De nome alemão, sobrenome português e nascido no Espírito Santo, Raysner é o mais recente “filho” do IED a seguir o sonho. Apaixonado por desenhar desde os quatro anos de idade, preferia rabiscar a brincar na rua. Um de seus momentos favoritos era ver os lançamentos automotivos expostos no shopping. Fã de mangás a la Dragon Ball Z, chegou a cursar três anos de mecatrônica antes de fazer uma mudança radical. “Estava indo atrás de carreira, mas me sentia apagado, não estava feliz”, afirma.
Foi quando Raysner transferiu o curso para design industrial, ainda no Espírito Santo e, em 2015, veio para o IED, na área de design de produto – mas naquele momento, ainda não tinha intenções de atuar na área automotiva.

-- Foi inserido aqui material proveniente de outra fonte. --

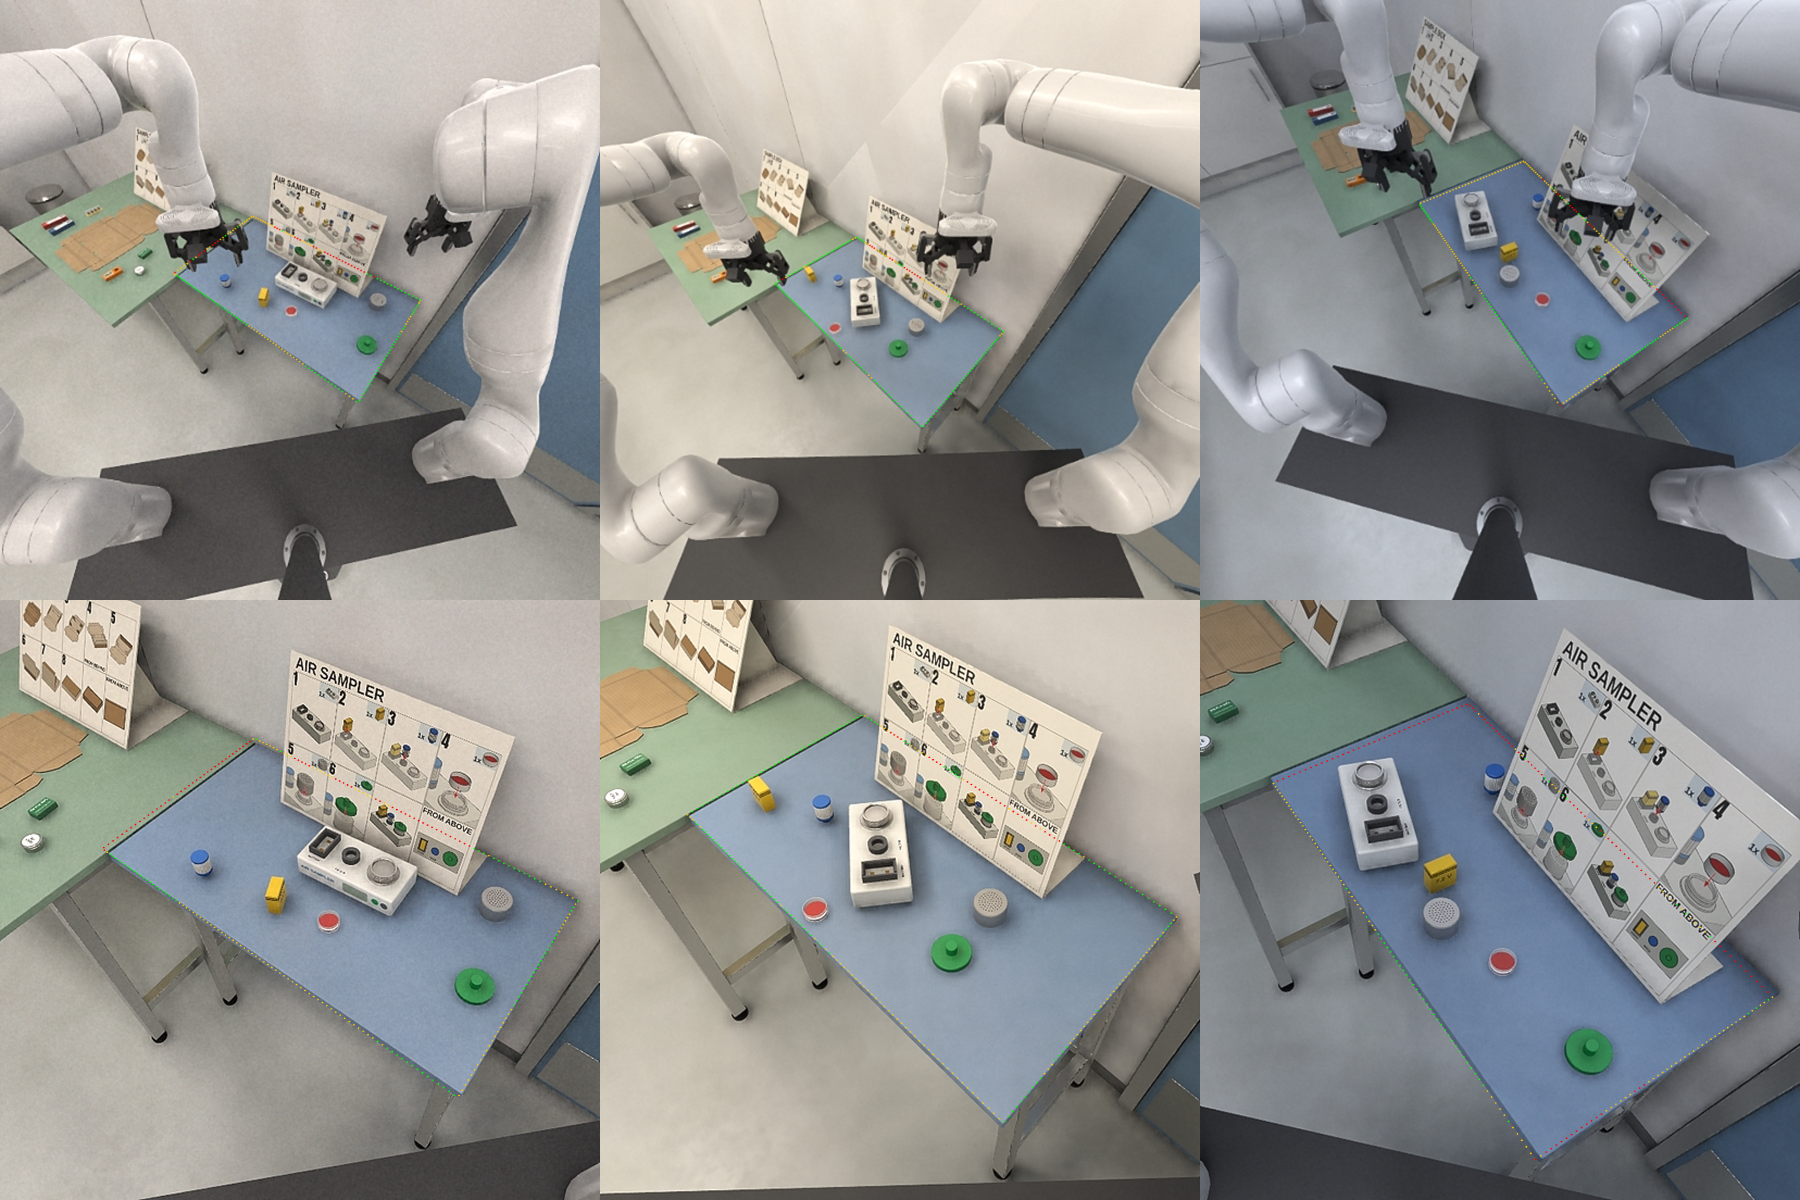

Contudo, em seu 2º semestre decidiu participou do concurso de design da Renault e ficou em segundo lugar. Foi a fagulha, que ainda foi canalizada por aquilo que considera como um grande ensinamento de Morita. “Lembro quando ele me disse algo que me marcou: você pode ser bom, mas se não tiver um foco direcionado, não vai fazer nada tão bem feito”. Desde então, decidiu voltar à paixão de criança e se dedicou ao automotivo. O primeiro fruto ele já colheu: Raysner é o vencedor de 2016 do Talento Design VW – abaixo, sketches de seu conceito – e está estagiando na fábrica, em São Bernardo do Campo.
Durante o bate papo, notei que a cada momento um deles rabiscava o sketchbook de Morita. Ao fim da conversa, nada menos que sete sketches saem do forno. Para quem vive e respira design, é assim mesmo. Basta lembrar que Alec Issigonis, designer do Mini, rabiscou o conceito original de um dos carros mais emblemáticos da história em um guardanapo enquanto almoçava, em 1956.
Serviço: quais são os cursos de design automotivo do IED?
Além dos cursos em si, baseados no modelo do IED de Turim, um ponto forte do Istituto são as parcerias e o networking com as fabricantes de automóveis. Quase todos os anos há projetos especiais: Nissan, Citroën, Italdesign Giugiaro, Mercedes-Benz, Jaguar e FCA são algumas das marcas que já trabalharam com o Istituto, resultando até mesmo em programas de estágio (internships), gerando oportunidades para os alunos trabalharem diretamente com os profissionais atuantes na área, mostrar serviço e talvez conseguir a sonhada vaga na indústria. De acordo com Morita, ao todo são 54 faculdades no mundo que formam designers automotivos, mas no Brasil e na América Latina, apenas o IED o faz.
Contato: o IED SP fica localizado na Rua Maranhão, 617, Higienópolis/SP. Telefone (11) 3660 8000. O Istituto está aberto para visitações, mas é necessário agendar antes.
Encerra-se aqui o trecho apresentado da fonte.